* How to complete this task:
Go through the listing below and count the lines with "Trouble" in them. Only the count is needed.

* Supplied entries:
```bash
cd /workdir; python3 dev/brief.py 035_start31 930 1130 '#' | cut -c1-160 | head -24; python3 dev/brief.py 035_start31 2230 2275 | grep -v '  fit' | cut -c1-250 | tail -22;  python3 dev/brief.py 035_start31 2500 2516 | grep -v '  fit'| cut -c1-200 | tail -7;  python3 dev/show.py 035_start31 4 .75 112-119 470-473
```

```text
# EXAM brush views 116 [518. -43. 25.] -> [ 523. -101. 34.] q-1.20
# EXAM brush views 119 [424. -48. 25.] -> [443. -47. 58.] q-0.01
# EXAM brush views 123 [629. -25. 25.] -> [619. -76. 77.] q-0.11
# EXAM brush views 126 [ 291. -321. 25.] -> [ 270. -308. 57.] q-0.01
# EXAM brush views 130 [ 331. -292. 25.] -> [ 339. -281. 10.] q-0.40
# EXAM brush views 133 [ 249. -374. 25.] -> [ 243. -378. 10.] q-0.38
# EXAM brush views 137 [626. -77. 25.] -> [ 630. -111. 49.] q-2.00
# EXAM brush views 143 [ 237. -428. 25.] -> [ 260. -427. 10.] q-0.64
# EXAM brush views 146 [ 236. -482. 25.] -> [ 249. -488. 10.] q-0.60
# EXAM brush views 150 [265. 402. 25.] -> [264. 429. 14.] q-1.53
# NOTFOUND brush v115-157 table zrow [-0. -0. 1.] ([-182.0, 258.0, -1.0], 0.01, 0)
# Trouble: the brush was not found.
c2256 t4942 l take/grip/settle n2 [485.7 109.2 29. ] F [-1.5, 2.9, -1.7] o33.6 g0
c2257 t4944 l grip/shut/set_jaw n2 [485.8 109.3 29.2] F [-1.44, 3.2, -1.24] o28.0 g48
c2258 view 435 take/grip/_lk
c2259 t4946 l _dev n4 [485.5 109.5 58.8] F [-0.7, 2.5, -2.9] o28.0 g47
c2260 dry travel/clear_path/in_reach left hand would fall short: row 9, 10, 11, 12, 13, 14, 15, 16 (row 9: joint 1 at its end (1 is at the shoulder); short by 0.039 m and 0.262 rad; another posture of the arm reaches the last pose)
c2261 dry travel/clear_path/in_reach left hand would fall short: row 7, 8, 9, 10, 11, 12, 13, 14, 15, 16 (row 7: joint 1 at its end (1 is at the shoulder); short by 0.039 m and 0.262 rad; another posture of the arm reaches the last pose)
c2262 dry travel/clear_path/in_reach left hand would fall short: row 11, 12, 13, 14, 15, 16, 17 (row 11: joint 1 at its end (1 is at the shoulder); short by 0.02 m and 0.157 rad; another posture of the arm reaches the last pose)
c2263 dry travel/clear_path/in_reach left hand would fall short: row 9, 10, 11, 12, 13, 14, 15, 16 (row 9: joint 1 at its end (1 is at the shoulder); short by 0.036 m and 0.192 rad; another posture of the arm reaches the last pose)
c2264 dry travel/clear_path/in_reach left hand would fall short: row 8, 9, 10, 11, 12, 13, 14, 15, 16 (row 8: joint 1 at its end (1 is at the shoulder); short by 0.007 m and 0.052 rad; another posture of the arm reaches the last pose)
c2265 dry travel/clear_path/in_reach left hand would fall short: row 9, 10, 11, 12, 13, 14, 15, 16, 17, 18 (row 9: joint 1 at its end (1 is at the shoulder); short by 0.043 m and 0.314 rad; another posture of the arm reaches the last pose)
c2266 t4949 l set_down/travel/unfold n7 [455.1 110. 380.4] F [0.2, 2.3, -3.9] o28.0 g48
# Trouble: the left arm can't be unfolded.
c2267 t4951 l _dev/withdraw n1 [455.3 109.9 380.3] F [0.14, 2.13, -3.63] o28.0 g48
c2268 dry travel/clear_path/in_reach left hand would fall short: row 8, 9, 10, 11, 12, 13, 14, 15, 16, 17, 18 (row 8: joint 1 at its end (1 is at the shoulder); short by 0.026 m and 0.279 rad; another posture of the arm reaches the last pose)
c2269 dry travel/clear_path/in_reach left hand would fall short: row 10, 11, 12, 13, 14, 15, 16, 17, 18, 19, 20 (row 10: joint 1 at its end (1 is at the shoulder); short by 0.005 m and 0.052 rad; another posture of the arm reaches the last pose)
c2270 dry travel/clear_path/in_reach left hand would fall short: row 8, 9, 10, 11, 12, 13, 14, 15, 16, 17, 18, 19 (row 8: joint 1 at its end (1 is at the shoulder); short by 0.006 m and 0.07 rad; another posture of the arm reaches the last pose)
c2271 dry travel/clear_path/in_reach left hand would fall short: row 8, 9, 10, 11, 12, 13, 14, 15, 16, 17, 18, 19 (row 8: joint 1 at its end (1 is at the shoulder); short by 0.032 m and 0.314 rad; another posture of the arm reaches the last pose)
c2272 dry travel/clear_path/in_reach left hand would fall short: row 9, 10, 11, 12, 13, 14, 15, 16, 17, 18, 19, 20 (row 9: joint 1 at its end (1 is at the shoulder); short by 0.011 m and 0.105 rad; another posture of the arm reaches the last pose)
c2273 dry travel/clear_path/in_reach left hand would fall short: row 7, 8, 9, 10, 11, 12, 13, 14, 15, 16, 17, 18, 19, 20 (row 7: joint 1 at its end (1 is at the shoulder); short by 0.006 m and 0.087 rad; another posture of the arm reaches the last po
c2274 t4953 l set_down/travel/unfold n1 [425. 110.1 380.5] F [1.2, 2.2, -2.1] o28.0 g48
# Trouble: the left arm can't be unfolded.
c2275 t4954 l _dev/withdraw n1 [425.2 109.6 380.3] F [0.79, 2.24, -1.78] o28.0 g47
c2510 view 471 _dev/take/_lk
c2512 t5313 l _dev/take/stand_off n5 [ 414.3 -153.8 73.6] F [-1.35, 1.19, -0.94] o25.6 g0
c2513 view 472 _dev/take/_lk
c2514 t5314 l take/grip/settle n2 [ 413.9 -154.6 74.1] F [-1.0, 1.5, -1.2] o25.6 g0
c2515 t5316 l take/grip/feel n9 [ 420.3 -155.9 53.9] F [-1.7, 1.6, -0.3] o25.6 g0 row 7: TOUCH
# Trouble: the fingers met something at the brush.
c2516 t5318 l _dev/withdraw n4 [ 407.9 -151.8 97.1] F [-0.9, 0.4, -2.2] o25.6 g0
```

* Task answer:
4